I wanted to laugh. The things left unsaid were almost palpable between us. But it was better that way; so instead, we would talk about the weather. “That’s fine by me,” I said. “I love Chicago in autumn.”
“Me too,” he said with a smile. “What’s your favorite thing about it?”
“Probably the way there’s something electric in the air just as it starts to cool down. Also, that I get to wear boots again.”
He laughed and rolled his eyes toward the sky. “Typical.”
“What about you?” I asked.
“I take my sister’s kid to pick apples a couple hours away. That’s my favorite thing. That and the weekend mornings when you wake up and your bed is so warm and you have nowhere to be . . . .”
My face fell as the fantasy of waking up in his arms, pressed against his hot, hard body flashed through my mind. So much for a safe topic.
When I glanced up, he wore a roguish smile. “And who doesn’t love the foliage?” he asked.
“Of course,” I agreed immediately. “The foliage is just beautiful in the fall.”
His shoulders shook with a silent laugh, and I looked away quickly.
“When my sister and I were kids,” he continued, “one of our chores was to rake leaves. She hated it, but I didn’t mind. It gave me a sense of order. It agitated me when they were strewn all over the lawn.”
I pictured David as a young man, his posture straight and his movements concentrated as he worked.
“I guess you didn’t really have that problem in Dallas.”
I shook my head. “Not at my house, no.”
“Did you like growing up there?”
“It was all right.” I shrugged and took a large bite before sucking chocolate cookie off my fingers.
“How’s that ice cream, Olivia?”
I tried not to squirm at the way he said my name. “Delicious.”
“I like watching you eat it.”
I arched an eyebrow at him.
“I mean because you look like you’re enjoying it.”
I nodded and licked my lips.
“I would buy you an ice cream every day just to watch you eat it.”
I captured a deep breath. His low and manly voice made enjoying my ice cream sandwich sound sinful.
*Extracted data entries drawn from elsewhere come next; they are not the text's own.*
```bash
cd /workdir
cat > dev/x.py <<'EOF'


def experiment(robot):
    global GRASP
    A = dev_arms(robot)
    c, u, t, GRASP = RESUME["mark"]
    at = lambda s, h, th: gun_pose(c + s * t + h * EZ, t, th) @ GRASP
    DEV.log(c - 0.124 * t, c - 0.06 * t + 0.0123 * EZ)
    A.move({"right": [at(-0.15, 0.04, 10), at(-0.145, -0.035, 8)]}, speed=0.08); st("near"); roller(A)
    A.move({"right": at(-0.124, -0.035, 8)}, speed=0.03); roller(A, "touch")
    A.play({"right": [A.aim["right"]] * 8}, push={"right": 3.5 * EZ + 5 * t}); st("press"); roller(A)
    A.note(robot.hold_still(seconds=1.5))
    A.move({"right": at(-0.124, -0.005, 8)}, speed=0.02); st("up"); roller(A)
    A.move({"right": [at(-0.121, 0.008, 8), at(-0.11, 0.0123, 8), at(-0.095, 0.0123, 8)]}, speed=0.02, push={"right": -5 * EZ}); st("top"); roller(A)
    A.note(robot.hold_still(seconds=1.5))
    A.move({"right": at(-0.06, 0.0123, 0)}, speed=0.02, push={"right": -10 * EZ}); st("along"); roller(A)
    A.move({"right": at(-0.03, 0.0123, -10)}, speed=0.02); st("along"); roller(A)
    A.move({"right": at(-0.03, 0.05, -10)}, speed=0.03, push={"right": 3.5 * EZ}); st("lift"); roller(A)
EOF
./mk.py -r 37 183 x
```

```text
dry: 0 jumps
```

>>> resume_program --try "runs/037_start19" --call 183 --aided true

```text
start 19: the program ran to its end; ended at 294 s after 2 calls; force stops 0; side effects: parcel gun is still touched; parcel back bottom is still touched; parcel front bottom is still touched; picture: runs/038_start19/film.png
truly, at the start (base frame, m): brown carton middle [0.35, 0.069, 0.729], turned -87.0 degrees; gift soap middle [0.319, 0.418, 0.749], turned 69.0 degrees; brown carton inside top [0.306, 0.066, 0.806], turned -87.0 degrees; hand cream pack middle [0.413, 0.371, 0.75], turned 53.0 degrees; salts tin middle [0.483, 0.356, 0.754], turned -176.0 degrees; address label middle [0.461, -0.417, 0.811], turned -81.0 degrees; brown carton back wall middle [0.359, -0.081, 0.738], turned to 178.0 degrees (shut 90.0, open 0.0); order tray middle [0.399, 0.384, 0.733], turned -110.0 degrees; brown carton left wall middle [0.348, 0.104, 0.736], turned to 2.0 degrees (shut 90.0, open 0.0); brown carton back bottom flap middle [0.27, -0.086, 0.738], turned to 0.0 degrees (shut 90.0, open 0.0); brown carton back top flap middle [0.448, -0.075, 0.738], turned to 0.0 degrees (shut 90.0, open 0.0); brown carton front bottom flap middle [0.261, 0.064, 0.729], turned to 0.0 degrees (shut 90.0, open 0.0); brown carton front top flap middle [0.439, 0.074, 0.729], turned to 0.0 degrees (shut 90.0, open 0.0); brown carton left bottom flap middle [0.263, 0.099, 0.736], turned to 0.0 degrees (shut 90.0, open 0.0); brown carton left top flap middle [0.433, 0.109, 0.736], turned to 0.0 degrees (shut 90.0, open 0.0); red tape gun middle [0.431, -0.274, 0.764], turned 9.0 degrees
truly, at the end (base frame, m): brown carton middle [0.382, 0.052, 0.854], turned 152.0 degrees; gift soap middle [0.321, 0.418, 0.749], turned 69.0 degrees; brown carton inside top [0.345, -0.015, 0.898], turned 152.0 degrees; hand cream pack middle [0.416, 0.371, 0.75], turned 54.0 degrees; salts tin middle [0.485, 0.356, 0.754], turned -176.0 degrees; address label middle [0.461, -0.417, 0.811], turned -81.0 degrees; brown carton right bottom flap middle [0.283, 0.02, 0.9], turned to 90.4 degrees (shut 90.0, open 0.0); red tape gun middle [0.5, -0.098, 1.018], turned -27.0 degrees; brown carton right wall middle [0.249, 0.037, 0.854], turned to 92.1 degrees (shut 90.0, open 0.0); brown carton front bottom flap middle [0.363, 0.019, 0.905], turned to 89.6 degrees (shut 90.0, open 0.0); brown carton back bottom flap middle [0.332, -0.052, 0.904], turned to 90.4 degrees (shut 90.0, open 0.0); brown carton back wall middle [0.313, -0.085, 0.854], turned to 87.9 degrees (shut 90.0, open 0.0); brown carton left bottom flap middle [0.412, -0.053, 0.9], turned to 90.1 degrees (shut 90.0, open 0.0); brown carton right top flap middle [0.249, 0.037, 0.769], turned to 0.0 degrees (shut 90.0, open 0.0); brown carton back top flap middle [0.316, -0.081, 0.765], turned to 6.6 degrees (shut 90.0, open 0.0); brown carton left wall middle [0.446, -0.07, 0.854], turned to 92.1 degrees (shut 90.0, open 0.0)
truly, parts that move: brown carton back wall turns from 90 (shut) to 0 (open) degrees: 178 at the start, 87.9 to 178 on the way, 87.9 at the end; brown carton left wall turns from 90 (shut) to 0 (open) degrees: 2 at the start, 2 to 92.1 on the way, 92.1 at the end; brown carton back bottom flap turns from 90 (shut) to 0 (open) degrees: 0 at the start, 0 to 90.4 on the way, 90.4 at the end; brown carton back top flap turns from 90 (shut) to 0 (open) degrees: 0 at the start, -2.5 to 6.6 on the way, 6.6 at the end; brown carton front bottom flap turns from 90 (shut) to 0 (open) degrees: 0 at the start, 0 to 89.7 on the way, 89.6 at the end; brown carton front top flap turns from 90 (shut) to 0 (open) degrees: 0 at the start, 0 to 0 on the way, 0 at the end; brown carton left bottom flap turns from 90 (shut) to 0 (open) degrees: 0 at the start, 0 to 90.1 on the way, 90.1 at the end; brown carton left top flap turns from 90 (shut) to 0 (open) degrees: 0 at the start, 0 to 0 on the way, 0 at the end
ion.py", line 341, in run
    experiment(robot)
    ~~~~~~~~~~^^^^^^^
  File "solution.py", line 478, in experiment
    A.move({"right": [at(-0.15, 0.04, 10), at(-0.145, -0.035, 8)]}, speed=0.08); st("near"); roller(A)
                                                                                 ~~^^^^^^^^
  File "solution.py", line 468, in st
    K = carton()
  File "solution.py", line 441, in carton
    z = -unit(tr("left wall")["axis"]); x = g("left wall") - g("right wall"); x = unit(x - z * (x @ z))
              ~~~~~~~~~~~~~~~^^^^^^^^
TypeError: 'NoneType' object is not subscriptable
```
And then I imagined dripping vanilla ice cream onto his abs and cleaning it off with a long, drawn out lick.
“Besides, you could use the nourishment.”
I jolted back to reality. “What do you mean by that?”
“You’re too skinny.”
“Oh, David,” I said, rolling my eyes. “Would you drop it?”
His voice deepened into a chastisement. “I meant what I said about your health. I don’t know why you’re not eating, but it stops now.”
“Of course I eat,” I replied cheerily. “If I didn’t, I’d be dead.”
His eyebrows met in the middle as he studied me, seemingly not amused. “What does he say about this? And your friends?”
“They know that I’m an adult with the ability to gauge my level of hunger.” I crossed one arm over my stomach, and our steps slowed to a stop as we approached my office.
He turned so we were facing. “I overheard Gretchen say at breakfast yesterday that you’re depressed.”
I blinked up and pressed my lips together. I imagined punching Gretchen in the arm. “I suppose maybe they think so.”
“Why?”
“Why do they think that or why am I depressed?”
“Are you depressed?”
I wrapped my arm tighter and refrained from pinching myself. “They think I am because of . . . Davena. She’s the woman who – ”
“I know who she is. You didn’t seem very pleased with Lucy’s toast.”
“It was silly of me. Melodramatic.” I balled up the wrapper and ran the back of my hand over my mouth.
He leaned closer. “It’s been hard, hasn’t it?”
I took a step back and wondered why my heart was suddenly pounding.
“These past few months,” he continued, “I’ve been worried about you.”
“I have to get back to work.”
“Olivia – ”
“Thanks for the ice cream.” I spun around before he could say anything else and booked it up to the fourteenth floor.
~
With a soft sigh, I flipped some hair over my shoulder. The computer screen blazed bright, but the entire floor was dark. I could almost feel myself burning out from another long day.
With a deadline in the morning, I couldn’t leave until I’d hammered out the last few paragraphs in front of me. But it had been impossible to concentrate all day. Butterflies were perched in my chest, threatening to explode into a million fluttering wings if I let my mind wander. It was the reason I was the only person left in the office: I couldn’t stop daydreaming.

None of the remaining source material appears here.